The Regulon Data Base ( predicts that lplA is cotranscribed with the upstream gene, ytjB. This prediction is consistent with the data of Morris et al. (26), who showed that insertion of a strong transcription terminator into ytjB results in a deficiency in lipoic acid utilization in a lipA background that is alleviated by trans expression of LplA but not of YtjB (then called Smp) (26). This is relevant to two puzzling lplA alleles that were isolated in our random mutagenesis of lplA with selection for lipB suppression (Table (Table3).3). Isolates 35R3 and 35R5 have point mutations in the ytjB termination codon. In both strains, the termination codon was changed from TGA to the more stringent TAA stop codon. Read-through of TGA codons has often been reported, and the nucleotide immediately downstream of the termination codon is known to have a major influence on the efficiency of termination (31). It seems noteworthy that TGAC, the sequence found at the end of ytjB, is the weakest of the four base translational stop signals (31). The ytjB termination codon is 27 nucleotides upstream of the lplA initiation codon, and thus, any read-through would add the ytjB coding sequence plus the nine codons of the intergenic region to the N terminus of LplA with possible deleterious effects on LplA activity. Indeed, if, as annotated, YtjB is a membrane protein, the fusion protein could also mislocalize LplA activity. Another possibility is that ribosomes transversing the intergenic region might interfere with lplA translational initiation, resulting in decreased LplA levels. The more-stringent TAA codon would more efficiently block translation of the intergenic region (31) and perhaps raise LplA expression to a level sufficient to allow effective utilization of the cytosolic octanoic acid pool. It could be argued that decreased read-through would be a minor effect. However, it should be noted that the physiological requirement for lipoic acid is very low (only hundreds of molecules/cell), and thus, slight overproduction of wild-type LplA (e.g., by vector copy number) is sufficient to allow growth of lipB null strains on glucose minimal medium. Moreover, not all of the available lipoyl domains need be lipoylated for optimal PDH and OGDH complex activities (13, 19).
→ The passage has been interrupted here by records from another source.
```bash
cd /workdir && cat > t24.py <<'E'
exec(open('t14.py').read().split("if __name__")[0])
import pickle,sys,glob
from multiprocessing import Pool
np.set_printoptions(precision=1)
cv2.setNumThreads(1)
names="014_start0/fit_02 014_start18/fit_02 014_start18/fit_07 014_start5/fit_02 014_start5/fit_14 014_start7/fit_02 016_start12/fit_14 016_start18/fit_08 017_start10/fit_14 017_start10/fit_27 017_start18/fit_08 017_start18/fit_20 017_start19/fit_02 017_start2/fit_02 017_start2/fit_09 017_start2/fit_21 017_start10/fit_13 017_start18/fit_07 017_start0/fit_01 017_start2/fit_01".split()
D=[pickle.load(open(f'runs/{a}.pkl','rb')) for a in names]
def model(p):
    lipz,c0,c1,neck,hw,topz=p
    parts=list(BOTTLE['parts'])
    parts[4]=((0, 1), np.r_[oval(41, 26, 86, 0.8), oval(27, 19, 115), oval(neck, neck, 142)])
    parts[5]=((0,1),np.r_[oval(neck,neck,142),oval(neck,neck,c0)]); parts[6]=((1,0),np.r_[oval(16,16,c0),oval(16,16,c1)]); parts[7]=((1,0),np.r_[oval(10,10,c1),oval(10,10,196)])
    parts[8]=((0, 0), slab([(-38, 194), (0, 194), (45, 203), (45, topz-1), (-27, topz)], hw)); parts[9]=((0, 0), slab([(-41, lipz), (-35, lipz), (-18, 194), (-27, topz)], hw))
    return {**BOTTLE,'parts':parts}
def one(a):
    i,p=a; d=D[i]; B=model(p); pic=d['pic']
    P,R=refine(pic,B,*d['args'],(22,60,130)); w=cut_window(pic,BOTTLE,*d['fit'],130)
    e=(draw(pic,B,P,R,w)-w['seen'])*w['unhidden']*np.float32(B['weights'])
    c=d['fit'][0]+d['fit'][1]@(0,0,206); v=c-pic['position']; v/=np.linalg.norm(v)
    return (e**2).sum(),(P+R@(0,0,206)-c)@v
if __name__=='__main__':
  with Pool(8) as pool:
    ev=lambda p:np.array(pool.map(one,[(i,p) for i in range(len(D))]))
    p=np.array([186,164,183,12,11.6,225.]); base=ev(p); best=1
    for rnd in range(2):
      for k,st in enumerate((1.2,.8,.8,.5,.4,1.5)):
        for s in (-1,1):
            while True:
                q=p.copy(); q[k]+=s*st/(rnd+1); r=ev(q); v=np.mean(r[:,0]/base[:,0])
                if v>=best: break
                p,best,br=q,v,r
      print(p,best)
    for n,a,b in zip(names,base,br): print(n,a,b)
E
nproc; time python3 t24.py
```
It has long been thought that there are no cytosolic free fatty acids in E. coli because fatty acid biosynthesis is tightly coupled to phospholipid biosynthesis. Free fatty acids were detected only when phospholipid synthesis was blocked (6) and in strains overexpressing a cytosol-entrapped TesA thioesterase (4). In both cases, detection required that the strains were defective in ß-oxidation. Even under such conditions, Cho and Cronan (4) detected only traces of octanoic acid. In this study we employed an optimized fatty acid extraction and derivatization strategy and were able to detect substantial amounts of free cytosolic octanoic acid. The question remains as to the origin of this intracellular pool of free fatty acids. We constructed strains lacking the TesA and TesB thioesterases in our suppressor backgrounds, but these strains retained the ability to grow on glucose minimal medium (data not shown). However, there are five other thioesterases in E. coli of unassigned function which may contribute to the pool. Alternatively, the pool may be formed by spontaneous hydrolysis of acyl-ACPs or of intermediates bound to the fatty acid elongation enzymes (e.g., the 3-ketoacyl-ACP synthases). A final possibility is that the pool is generated by hydrolytic removal of acyl chains inappropriately incorporated by an acyltransferase. Evidence for such an editing reaction by the phospholipid acyltransferases has been reported (29).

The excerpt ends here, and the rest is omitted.